Anche la presenza del mare non sembra più essere un ostacolo tanto che la centrale galleggiante attraccata a Nacala, nel centro-nord del Mozambico raggiunge grazie alla rete locale addirittura lo Zambia, a oltre 700 km dalla costa.

Un settore strategico anche per rafforzare e ampliare le ambizioni geopolitiche di Istanbul: l’amministratore delegato di Karpowership è ormai una presenza fissa al fianco di Erdogan nelle missioni nel continente africano mentre alcuni commentatori ipotizzano un intervento diretto del governo turco negli affari di un’azienda medio-piccola in grado improvvisamente di far fronte a enormi investimenti.

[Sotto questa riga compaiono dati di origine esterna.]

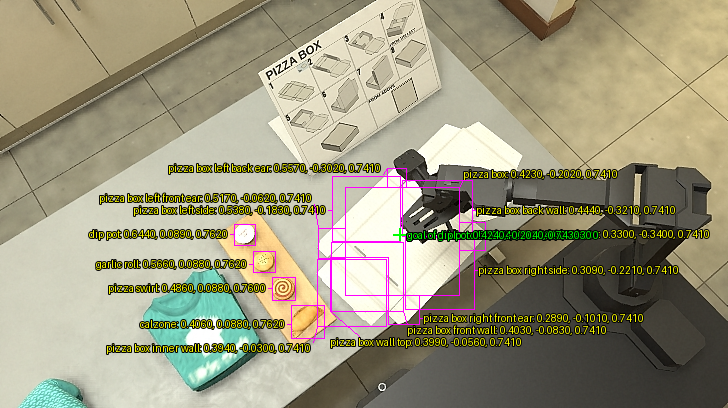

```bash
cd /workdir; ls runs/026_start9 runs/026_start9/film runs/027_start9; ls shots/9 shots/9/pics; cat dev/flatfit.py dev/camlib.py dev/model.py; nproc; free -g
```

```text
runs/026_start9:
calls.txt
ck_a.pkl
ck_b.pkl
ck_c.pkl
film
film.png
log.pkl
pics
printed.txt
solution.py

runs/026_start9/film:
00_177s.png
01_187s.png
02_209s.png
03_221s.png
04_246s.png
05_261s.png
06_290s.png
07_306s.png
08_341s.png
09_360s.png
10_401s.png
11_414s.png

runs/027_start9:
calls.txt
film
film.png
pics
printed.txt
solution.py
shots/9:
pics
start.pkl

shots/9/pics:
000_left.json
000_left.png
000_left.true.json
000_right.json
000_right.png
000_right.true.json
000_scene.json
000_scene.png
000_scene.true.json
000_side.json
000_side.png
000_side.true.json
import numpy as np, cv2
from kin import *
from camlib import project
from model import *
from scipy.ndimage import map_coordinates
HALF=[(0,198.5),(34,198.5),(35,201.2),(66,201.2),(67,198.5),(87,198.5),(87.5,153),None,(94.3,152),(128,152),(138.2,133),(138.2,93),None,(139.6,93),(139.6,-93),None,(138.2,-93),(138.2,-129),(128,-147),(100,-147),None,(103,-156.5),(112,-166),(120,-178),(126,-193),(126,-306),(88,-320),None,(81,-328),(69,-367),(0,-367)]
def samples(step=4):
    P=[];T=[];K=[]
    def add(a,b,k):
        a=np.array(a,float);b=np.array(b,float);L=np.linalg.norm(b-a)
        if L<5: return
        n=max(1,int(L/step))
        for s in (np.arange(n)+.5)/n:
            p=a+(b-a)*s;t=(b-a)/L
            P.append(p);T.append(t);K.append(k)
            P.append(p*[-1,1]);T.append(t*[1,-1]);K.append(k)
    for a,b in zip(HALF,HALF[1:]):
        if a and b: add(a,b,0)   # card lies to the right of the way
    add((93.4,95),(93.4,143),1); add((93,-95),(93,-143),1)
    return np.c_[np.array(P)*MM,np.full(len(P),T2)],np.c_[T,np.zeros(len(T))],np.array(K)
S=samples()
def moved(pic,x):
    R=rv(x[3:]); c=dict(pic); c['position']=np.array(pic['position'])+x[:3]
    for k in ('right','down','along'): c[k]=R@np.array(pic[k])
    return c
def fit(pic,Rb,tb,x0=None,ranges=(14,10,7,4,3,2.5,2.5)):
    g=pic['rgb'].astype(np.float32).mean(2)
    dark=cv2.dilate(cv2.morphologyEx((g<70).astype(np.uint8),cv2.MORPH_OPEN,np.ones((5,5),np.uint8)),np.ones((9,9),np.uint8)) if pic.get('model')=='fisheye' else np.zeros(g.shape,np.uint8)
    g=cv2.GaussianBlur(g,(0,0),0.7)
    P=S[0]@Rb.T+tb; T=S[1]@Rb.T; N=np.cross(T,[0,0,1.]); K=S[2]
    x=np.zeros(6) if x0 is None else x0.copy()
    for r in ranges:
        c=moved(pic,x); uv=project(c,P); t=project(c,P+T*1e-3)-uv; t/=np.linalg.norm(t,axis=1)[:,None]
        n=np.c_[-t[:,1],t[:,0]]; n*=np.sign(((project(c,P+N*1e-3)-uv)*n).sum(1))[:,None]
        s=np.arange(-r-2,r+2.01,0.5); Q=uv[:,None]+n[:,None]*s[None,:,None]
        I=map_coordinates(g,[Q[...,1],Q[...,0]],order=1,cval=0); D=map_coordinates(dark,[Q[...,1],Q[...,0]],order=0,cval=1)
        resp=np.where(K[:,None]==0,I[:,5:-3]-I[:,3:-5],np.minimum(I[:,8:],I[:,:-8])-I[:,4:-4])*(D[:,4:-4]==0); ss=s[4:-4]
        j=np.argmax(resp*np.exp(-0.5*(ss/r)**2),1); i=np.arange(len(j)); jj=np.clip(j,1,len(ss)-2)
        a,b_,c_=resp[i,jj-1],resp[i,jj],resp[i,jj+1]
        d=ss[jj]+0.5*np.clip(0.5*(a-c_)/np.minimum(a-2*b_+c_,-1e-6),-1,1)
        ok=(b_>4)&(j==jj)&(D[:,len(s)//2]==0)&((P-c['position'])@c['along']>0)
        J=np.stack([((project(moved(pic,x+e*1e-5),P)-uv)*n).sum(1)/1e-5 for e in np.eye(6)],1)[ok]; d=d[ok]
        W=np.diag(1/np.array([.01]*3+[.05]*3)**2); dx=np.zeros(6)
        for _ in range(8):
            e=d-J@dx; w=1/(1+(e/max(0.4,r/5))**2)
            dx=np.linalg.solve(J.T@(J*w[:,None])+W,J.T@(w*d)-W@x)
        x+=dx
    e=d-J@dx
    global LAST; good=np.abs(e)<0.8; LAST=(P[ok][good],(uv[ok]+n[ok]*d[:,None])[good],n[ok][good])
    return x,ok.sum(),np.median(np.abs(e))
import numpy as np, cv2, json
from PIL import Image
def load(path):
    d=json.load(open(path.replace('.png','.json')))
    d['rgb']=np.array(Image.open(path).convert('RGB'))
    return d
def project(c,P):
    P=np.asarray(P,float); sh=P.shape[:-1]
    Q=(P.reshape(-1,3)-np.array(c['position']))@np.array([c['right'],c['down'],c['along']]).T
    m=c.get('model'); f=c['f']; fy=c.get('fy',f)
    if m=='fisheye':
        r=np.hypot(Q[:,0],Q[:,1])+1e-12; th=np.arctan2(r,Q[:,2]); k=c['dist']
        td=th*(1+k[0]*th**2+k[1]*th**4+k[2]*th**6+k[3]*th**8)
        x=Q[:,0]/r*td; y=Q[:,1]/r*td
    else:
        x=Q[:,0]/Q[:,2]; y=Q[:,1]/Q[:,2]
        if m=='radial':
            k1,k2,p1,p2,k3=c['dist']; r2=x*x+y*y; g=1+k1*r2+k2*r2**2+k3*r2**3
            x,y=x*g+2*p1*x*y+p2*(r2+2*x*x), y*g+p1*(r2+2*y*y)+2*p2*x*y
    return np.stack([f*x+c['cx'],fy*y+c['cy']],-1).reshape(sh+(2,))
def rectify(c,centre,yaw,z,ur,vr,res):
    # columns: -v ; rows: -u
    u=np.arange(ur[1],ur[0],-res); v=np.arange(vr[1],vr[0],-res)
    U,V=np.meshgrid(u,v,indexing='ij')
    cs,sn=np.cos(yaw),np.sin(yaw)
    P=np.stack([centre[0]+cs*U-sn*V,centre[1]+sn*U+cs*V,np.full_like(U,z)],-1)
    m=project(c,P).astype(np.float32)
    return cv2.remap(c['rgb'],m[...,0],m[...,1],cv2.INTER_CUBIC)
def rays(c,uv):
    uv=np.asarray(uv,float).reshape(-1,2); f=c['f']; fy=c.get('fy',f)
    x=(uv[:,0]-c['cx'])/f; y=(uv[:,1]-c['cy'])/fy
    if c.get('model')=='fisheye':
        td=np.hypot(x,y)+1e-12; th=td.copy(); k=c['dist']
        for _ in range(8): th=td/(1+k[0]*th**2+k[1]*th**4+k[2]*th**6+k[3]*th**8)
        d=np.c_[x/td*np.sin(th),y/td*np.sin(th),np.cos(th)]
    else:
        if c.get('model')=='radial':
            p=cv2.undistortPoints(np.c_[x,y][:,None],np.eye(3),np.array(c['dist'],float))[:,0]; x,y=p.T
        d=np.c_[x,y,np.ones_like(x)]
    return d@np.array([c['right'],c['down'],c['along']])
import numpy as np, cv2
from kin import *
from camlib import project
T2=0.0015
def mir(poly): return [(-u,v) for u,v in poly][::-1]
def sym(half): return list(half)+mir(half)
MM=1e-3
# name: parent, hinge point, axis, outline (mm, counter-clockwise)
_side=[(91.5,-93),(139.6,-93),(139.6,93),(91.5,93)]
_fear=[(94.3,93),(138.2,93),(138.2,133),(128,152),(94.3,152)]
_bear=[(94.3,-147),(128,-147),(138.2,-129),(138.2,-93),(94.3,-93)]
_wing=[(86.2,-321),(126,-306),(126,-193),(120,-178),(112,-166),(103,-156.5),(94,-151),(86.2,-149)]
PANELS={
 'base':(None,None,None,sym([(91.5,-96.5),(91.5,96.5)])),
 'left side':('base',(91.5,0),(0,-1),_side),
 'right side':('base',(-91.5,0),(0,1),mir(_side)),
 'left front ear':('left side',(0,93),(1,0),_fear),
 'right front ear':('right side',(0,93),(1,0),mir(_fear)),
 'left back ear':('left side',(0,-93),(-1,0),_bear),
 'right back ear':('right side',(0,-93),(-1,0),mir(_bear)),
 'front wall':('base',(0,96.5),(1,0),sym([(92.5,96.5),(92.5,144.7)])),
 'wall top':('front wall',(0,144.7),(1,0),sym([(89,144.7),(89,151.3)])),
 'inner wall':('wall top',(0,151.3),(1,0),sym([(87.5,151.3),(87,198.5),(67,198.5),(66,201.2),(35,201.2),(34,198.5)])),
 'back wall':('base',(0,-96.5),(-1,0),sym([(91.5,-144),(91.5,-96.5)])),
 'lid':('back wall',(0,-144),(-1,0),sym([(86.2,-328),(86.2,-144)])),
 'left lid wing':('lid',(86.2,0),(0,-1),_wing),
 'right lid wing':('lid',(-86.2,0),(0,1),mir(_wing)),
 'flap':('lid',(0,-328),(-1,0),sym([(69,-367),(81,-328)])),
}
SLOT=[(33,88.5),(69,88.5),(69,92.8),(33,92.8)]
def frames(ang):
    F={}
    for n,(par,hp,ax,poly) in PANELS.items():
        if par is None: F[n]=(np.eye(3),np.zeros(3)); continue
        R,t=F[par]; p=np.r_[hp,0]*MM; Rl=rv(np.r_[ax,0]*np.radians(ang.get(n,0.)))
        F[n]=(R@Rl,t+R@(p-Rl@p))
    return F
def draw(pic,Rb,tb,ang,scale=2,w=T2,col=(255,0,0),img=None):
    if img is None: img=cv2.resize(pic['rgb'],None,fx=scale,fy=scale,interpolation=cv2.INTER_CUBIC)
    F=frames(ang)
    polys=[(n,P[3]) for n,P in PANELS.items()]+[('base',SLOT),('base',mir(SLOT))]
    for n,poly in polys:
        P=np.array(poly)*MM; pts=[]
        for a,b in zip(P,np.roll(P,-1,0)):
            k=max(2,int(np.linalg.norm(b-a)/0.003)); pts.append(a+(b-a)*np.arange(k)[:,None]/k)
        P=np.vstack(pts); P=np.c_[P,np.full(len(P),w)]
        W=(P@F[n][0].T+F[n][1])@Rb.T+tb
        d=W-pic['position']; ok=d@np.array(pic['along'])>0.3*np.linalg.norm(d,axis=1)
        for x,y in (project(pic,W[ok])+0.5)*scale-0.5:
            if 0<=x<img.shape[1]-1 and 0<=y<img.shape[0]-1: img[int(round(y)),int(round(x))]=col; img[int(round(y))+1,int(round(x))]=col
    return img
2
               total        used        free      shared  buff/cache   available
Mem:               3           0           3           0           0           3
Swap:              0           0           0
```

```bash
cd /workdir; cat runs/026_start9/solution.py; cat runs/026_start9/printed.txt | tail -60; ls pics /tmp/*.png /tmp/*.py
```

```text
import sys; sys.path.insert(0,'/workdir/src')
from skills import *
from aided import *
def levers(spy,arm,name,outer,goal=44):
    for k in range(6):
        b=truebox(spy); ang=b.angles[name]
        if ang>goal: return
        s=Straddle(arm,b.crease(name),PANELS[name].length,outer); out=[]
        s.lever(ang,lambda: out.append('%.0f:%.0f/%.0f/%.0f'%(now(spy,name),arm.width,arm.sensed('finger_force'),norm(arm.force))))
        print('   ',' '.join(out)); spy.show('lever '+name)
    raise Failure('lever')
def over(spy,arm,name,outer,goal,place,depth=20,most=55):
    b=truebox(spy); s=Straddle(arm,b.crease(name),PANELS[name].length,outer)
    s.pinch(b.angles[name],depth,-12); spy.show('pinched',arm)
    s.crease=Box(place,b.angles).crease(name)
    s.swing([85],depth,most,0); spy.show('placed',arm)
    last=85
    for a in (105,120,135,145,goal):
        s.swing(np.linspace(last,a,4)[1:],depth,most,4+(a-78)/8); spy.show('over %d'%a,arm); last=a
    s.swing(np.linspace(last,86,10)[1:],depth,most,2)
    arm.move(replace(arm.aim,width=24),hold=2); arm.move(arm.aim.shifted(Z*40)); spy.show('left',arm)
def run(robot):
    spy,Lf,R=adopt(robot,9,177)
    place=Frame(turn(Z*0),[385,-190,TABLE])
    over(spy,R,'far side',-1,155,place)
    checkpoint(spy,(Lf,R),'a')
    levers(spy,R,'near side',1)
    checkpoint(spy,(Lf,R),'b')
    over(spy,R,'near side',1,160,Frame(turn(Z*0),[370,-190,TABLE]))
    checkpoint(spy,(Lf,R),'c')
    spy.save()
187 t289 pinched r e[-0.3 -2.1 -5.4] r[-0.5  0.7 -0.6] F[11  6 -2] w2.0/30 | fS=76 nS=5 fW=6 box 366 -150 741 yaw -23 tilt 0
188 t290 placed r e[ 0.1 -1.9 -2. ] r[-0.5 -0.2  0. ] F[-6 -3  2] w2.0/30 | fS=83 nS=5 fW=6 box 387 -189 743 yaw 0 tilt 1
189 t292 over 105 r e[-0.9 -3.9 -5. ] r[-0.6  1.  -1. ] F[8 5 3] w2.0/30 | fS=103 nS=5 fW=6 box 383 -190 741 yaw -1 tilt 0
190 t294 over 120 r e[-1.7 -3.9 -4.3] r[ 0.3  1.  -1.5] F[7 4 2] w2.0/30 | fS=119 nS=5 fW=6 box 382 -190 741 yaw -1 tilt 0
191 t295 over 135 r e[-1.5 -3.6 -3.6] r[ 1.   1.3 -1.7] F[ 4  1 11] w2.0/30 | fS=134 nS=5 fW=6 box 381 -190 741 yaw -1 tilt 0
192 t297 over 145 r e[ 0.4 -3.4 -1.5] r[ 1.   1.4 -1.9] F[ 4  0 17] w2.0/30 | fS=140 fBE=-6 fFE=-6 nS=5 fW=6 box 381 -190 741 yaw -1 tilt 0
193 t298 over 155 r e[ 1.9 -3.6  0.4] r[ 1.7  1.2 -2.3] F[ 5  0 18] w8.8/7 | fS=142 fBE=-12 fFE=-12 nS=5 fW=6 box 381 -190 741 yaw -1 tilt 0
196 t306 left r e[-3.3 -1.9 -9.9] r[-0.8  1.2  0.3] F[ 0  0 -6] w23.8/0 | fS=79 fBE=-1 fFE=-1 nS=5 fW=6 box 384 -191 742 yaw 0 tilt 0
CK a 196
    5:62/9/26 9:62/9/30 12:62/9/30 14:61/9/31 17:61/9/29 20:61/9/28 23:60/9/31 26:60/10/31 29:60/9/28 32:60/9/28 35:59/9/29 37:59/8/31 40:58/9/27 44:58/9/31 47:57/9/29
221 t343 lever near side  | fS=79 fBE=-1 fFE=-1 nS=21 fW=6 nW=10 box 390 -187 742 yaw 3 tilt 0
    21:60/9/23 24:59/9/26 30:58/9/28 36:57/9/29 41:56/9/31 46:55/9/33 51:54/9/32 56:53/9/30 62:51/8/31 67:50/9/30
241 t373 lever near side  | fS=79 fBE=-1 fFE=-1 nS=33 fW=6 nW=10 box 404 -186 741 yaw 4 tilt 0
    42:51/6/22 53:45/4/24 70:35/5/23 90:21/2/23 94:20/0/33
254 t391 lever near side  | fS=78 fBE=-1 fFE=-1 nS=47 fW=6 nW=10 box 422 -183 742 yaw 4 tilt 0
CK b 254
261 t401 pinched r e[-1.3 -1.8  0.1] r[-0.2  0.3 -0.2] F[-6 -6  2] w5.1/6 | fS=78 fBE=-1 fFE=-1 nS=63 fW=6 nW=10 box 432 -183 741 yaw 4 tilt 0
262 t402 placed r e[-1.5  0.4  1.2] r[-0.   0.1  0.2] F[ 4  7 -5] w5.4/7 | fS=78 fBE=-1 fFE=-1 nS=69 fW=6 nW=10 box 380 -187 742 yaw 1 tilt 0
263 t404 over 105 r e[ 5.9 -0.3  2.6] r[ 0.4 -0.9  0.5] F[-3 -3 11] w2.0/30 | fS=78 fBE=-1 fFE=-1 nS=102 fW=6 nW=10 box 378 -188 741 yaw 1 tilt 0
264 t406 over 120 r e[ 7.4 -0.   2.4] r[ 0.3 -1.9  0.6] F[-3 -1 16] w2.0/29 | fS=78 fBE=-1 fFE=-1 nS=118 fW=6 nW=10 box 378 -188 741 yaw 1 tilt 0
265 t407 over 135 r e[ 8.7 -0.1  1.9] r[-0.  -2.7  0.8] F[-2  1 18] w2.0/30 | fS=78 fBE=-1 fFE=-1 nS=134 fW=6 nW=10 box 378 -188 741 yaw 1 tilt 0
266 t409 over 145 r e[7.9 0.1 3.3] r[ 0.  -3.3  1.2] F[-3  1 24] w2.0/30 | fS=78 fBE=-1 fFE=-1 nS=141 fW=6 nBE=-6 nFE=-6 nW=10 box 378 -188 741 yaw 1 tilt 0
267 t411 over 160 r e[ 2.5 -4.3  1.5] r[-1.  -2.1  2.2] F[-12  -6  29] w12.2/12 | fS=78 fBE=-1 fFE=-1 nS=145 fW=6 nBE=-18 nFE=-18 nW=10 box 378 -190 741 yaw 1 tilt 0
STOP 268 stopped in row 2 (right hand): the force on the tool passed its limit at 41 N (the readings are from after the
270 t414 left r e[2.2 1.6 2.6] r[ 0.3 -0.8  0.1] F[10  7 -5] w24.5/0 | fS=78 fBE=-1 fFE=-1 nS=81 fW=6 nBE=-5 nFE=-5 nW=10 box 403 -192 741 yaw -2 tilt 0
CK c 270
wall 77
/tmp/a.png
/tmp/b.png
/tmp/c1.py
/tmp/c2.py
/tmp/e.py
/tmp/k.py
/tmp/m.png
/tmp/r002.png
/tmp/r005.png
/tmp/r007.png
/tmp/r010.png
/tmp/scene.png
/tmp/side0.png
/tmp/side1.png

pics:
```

Se le Powership sembrano essere una boccata di ossigeno provvidenziale per molte metropoli cresciute troppo in fretta e incapaci di far fronte a una domanda che aumenta di giorno in giorno, gli effetti sull’ambiente non sono altrettanto positivi dato che le turbine che alimentano i generatori perennemente in funzione sono spesso alimentate a olio combustibile pesante, un sottoprodotto della raffinazione del petrolio tanto economico quanto inquinante.

Per ovviare a questo problema è già in fase avanzata nella centrale di Dakar una riconversione sperimentale dei generatori, sostituendo l’olio combustibile con il gas. Una soluzione che punta a tagliare in maniera consistente le emissioni in atmosfera aumentando la sostenibilità della produzione ma che garantirebbe anche una maggiore autonomia delle centrali, che potrebbero collegarsi a gasdotti o a impianti di gassificazione anch’essi montati su grandi navi da affiancare alle Powership.

Nate come risposte provvisorie a problemi temporanei queste soluzioni sembrano invece sempre più stabili e definitive; la convenienza economica e politica nell’immediato nasconde però i rischi connessi a sub-appaltare a società estere la produzione di energia e a lungo termine la perdita di interesse verso gli investimenti nelle fonti pulite e rinnovabili.

Il futuro dell’energia sarà sul mare? Difficile a dirsi, di certo il fenomeno delle Powership ribalta le concezioni classiche del rapporto fra centri urbani e centrali e fra mare e terraferma, proponendo inoltre un modello flessibile ed estremamente dinamico da osservare con grande attenzione nel pensare alle città del futuro.